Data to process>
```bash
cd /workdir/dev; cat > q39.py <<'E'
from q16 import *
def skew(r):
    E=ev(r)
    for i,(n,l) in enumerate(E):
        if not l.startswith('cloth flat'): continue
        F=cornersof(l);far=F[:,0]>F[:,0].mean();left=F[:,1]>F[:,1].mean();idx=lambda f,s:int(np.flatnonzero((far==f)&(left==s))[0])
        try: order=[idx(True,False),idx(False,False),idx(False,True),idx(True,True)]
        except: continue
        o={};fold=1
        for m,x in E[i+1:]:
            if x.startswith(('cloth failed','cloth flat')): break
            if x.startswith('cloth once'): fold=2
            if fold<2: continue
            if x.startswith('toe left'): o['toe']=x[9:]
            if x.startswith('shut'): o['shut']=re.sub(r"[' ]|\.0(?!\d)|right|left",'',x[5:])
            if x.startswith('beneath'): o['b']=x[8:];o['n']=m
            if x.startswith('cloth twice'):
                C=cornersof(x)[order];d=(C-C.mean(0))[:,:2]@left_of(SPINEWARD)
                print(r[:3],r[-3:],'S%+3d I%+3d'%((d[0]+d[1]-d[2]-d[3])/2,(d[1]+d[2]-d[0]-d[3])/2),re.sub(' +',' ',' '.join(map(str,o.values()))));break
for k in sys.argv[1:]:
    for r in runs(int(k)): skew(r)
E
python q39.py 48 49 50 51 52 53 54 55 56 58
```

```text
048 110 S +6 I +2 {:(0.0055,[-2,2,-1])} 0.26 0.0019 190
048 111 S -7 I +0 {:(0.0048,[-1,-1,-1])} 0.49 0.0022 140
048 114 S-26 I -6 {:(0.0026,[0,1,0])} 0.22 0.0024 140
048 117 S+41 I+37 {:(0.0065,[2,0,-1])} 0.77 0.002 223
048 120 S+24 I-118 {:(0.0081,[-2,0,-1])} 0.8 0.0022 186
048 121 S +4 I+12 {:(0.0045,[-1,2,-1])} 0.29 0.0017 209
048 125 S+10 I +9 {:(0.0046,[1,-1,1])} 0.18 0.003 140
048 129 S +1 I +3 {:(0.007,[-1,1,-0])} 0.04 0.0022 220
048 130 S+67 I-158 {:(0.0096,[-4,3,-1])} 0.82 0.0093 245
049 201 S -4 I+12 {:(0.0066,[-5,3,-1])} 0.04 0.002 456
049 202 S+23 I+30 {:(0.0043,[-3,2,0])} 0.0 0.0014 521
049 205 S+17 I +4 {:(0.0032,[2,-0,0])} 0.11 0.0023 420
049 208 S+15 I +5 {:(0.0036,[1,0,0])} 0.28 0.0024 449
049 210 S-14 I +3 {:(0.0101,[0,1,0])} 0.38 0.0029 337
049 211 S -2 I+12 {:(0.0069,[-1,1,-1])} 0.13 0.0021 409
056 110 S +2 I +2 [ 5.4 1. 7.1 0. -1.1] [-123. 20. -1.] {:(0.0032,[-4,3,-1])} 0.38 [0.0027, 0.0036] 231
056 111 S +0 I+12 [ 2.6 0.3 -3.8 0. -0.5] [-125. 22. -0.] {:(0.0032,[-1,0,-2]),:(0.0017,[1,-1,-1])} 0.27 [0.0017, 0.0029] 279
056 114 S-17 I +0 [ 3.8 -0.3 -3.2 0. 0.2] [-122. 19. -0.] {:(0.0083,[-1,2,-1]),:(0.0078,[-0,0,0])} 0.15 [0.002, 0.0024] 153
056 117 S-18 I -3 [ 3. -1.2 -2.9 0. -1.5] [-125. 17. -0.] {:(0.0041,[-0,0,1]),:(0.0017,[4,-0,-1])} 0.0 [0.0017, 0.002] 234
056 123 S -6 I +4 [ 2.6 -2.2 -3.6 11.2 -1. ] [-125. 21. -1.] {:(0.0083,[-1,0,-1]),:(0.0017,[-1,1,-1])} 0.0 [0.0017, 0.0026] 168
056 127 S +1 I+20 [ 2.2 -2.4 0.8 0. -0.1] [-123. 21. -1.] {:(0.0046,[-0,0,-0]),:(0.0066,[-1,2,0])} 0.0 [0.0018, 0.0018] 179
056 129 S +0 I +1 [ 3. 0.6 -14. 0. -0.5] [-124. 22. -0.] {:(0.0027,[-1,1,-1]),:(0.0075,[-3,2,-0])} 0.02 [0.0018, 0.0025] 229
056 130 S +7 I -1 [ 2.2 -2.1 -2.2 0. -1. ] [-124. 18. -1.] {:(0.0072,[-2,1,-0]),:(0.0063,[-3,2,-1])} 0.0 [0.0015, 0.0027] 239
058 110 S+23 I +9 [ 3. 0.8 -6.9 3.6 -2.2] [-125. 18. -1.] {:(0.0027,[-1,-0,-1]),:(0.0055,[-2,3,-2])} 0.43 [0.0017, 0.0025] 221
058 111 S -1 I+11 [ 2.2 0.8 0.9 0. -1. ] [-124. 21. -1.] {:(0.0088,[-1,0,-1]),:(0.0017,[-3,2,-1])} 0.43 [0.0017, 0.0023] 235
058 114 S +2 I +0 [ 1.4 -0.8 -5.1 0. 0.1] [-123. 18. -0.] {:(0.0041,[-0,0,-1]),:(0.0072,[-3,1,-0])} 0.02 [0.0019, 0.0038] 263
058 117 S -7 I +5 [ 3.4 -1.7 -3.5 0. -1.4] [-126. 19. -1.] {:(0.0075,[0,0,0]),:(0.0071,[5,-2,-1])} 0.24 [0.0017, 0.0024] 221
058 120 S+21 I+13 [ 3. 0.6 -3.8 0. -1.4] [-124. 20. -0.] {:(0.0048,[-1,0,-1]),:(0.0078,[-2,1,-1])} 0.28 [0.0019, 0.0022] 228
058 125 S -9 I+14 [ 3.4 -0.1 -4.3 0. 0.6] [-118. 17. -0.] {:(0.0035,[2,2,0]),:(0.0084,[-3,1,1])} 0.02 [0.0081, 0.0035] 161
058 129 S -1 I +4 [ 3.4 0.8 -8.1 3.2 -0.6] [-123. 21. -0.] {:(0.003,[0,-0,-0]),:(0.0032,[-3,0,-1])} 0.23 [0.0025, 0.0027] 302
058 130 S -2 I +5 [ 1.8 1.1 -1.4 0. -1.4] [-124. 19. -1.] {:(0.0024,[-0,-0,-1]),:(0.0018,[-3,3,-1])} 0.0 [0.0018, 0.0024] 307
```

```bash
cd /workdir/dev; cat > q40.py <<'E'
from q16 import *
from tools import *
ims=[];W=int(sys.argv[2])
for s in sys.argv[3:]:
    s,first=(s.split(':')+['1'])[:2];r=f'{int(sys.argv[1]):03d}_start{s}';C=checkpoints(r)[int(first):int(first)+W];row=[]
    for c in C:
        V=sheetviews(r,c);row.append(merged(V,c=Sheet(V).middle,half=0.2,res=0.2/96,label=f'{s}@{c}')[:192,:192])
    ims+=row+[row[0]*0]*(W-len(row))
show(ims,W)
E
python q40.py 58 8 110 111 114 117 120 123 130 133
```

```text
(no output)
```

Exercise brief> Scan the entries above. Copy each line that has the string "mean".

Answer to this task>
        F=cornersof(l);far=F[:,0]>F[:,0].mean();left=F[:,1]>F[:,1].mean();idx=lambda f,s:int(np.flatnonzero((far==f)&(left==s))[0])
                C=cornersof(x)[order];d=(C-C.mean(0))[:,:2]@left_of(SPINEWARD)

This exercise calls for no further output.